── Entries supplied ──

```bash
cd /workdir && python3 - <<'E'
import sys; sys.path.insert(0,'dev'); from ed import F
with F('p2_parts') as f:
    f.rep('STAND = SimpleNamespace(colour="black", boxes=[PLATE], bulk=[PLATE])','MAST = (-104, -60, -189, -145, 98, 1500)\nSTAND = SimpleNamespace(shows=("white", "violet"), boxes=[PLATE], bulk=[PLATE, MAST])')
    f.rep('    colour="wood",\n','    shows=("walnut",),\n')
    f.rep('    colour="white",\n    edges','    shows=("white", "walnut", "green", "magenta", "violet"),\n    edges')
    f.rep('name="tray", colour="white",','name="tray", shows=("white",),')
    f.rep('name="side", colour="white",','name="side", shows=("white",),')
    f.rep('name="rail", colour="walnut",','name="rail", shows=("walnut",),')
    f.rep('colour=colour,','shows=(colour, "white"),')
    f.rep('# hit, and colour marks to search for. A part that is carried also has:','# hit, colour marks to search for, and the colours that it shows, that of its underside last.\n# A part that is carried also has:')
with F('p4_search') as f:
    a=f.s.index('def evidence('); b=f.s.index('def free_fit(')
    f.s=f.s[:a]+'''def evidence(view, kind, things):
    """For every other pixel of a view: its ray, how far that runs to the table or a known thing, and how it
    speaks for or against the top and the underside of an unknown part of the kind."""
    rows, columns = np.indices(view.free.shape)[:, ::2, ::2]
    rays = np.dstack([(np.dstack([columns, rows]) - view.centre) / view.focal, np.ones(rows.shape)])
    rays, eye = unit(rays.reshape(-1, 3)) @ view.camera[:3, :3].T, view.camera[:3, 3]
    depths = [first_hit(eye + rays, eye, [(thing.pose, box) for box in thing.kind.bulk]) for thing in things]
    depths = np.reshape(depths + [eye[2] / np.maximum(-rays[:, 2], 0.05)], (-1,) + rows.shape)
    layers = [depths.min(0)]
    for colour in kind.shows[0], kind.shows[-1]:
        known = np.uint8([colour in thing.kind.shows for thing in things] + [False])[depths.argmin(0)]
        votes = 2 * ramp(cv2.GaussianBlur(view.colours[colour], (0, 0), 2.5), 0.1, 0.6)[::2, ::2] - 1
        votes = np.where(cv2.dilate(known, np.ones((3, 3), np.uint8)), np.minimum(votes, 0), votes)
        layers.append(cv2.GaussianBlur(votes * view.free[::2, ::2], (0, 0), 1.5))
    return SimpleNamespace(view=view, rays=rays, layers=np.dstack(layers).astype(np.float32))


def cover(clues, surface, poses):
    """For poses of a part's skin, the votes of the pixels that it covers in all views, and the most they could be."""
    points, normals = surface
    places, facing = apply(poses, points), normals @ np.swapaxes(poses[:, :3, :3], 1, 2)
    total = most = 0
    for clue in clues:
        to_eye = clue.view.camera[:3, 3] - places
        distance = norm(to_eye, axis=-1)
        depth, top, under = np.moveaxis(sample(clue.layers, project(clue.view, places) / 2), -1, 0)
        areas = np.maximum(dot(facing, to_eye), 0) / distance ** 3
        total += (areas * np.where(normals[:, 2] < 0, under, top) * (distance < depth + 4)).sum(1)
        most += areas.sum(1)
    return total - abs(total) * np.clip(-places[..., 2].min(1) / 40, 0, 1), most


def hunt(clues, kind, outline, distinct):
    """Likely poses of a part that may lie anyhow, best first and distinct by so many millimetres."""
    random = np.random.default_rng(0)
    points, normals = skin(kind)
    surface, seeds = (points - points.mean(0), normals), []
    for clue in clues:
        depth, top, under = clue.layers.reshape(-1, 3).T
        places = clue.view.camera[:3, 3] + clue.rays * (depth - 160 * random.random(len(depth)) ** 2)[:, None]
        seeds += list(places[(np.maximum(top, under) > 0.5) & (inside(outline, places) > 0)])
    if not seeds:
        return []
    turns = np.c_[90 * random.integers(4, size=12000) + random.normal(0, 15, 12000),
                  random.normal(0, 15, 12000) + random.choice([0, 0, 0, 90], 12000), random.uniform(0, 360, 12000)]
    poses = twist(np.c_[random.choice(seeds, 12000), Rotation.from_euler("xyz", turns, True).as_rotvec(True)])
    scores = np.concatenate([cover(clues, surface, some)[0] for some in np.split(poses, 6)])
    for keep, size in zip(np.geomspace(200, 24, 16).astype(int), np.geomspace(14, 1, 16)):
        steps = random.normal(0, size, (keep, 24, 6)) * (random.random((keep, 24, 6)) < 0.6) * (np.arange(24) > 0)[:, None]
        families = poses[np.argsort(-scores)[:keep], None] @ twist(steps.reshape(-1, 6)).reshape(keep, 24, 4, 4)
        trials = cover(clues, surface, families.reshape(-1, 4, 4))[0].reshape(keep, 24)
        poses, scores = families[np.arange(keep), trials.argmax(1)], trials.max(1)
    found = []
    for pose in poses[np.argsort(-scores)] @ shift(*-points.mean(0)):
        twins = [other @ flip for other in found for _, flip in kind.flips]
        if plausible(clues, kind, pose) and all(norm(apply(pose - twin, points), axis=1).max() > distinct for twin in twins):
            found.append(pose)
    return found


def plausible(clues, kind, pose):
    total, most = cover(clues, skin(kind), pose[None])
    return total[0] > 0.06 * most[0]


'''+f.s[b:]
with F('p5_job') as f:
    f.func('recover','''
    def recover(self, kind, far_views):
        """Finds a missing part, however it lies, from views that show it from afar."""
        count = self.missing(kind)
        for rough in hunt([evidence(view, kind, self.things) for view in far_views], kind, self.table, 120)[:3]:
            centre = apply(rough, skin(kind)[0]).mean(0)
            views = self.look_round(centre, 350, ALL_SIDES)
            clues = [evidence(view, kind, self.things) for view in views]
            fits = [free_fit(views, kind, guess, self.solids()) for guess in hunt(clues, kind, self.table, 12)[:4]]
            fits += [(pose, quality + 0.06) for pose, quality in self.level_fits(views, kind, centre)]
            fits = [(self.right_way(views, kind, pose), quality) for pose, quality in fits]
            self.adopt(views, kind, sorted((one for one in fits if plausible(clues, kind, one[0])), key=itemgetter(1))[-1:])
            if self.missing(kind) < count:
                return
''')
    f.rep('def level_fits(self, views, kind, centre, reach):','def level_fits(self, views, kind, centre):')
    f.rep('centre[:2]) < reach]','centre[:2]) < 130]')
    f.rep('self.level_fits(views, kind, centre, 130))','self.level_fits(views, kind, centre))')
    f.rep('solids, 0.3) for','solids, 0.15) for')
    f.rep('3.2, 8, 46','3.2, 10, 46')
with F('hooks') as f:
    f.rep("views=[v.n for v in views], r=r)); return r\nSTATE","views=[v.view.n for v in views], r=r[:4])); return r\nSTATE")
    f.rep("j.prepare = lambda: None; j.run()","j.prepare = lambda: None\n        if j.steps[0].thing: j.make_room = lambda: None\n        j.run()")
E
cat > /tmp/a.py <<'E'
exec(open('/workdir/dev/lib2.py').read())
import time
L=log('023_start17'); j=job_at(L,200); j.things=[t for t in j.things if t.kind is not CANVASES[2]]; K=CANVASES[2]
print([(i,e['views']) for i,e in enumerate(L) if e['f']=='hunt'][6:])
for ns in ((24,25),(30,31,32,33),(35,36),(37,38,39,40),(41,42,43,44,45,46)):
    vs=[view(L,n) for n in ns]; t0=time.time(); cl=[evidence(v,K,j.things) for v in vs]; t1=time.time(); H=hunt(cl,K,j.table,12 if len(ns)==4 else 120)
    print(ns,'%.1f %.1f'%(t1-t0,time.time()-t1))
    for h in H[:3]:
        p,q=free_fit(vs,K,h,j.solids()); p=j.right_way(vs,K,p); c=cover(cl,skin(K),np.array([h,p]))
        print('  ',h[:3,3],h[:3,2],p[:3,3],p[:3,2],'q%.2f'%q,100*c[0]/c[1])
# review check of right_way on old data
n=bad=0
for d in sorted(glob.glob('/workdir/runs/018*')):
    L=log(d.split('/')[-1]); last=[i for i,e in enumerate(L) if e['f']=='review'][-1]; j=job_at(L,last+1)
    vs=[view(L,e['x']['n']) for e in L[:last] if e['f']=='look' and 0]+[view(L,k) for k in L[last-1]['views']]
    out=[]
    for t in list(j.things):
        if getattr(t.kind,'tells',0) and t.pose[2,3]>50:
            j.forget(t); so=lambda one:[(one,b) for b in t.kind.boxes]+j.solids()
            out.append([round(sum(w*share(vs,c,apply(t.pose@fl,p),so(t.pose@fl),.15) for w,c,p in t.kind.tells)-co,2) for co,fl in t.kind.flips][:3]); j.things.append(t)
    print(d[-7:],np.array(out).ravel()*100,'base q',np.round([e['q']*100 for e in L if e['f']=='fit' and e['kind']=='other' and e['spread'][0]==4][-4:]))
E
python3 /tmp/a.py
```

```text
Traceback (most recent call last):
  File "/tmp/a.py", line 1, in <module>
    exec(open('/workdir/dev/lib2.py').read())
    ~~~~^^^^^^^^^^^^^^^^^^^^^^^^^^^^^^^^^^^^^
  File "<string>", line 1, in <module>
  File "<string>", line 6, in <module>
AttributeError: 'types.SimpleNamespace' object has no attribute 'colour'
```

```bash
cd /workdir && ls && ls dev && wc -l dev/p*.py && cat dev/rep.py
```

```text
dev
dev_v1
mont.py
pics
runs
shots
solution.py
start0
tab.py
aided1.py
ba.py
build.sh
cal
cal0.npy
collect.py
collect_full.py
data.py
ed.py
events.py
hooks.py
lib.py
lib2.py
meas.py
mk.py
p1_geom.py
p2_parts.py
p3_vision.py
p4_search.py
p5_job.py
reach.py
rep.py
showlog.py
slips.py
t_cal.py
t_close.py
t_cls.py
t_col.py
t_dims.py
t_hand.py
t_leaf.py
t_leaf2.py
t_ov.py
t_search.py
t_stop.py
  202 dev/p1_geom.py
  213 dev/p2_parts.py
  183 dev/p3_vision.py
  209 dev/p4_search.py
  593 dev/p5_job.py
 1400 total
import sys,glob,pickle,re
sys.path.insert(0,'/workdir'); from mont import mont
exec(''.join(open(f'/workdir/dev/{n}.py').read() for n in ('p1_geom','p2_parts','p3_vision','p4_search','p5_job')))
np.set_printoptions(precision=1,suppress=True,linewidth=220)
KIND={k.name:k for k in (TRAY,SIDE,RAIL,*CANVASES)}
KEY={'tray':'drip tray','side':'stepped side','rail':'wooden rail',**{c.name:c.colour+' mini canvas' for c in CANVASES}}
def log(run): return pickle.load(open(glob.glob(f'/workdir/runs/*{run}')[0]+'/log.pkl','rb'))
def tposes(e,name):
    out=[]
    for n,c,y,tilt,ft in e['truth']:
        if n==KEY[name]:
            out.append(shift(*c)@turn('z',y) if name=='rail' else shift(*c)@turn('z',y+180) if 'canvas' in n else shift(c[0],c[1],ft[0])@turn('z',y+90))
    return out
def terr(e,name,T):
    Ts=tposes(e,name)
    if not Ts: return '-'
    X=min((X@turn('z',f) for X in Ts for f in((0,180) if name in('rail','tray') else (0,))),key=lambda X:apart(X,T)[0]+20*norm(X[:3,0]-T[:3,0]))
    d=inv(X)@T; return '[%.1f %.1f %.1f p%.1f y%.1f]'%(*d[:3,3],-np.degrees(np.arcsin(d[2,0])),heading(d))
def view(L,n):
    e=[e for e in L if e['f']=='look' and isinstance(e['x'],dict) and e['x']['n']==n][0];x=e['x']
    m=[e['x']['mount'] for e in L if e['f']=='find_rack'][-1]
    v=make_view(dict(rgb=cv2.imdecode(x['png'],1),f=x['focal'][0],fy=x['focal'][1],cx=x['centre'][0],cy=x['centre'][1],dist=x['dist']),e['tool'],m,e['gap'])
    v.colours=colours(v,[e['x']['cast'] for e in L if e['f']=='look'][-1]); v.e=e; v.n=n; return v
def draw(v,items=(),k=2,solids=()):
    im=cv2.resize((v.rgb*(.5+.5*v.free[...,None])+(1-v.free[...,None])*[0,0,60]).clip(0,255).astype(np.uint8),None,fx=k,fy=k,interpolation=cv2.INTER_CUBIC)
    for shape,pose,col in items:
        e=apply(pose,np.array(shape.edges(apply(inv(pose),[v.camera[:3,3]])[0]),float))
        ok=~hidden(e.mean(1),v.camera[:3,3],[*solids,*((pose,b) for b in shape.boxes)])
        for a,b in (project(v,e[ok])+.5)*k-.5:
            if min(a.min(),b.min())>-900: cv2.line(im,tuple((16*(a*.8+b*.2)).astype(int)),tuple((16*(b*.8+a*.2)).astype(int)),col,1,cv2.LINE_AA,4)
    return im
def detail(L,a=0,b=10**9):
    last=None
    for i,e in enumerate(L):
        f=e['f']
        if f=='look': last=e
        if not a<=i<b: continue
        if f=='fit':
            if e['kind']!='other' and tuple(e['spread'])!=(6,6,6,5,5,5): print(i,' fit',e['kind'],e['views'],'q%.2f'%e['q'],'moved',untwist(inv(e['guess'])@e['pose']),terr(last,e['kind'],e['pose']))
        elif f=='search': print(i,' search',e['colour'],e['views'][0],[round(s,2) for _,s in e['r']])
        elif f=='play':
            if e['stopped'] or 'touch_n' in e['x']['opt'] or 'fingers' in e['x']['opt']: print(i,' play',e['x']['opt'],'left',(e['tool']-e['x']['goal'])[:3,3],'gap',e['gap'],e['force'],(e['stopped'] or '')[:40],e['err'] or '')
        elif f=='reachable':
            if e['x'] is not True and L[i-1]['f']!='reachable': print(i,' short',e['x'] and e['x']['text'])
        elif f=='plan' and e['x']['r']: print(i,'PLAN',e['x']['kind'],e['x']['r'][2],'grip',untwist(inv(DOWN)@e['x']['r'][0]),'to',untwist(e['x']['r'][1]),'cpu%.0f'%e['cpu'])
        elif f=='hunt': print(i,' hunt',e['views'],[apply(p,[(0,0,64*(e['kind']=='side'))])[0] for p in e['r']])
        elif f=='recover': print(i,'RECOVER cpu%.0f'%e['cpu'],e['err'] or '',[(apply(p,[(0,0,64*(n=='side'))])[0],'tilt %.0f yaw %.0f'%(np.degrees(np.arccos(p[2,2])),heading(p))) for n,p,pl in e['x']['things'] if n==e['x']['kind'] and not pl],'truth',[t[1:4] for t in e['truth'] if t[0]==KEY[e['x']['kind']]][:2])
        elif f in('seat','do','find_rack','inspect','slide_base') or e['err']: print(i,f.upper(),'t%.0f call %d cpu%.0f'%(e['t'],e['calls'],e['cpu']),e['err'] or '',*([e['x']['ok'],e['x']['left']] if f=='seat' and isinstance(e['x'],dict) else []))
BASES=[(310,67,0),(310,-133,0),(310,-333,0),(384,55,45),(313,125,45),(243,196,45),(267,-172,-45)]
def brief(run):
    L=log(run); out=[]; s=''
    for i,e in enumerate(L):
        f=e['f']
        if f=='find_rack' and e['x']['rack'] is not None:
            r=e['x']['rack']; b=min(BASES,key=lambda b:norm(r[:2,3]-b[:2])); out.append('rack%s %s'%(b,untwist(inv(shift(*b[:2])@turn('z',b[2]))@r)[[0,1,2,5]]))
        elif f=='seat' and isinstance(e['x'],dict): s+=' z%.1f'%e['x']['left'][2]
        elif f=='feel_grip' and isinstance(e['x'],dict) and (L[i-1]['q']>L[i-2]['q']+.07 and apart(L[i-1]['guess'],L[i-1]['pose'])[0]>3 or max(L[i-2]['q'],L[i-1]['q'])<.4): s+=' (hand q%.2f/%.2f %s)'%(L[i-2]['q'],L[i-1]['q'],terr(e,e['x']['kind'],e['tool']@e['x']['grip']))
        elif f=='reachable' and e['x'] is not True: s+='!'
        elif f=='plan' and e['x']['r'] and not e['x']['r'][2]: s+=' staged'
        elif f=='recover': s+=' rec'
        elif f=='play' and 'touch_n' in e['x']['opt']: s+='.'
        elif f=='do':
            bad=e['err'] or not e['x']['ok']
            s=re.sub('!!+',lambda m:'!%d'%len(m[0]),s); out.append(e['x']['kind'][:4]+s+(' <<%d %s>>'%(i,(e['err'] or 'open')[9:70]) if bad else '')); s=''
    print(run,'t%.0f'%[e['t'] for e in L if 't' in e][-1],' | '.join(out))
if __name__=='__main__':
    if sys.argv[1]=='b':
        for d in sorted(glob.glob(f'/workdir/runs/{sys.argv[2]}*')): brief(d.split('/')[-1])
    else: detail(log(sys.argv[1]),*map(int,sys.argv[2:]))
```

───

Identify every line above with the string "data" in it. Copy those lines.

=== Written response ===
# review check of right_way on old data
data.py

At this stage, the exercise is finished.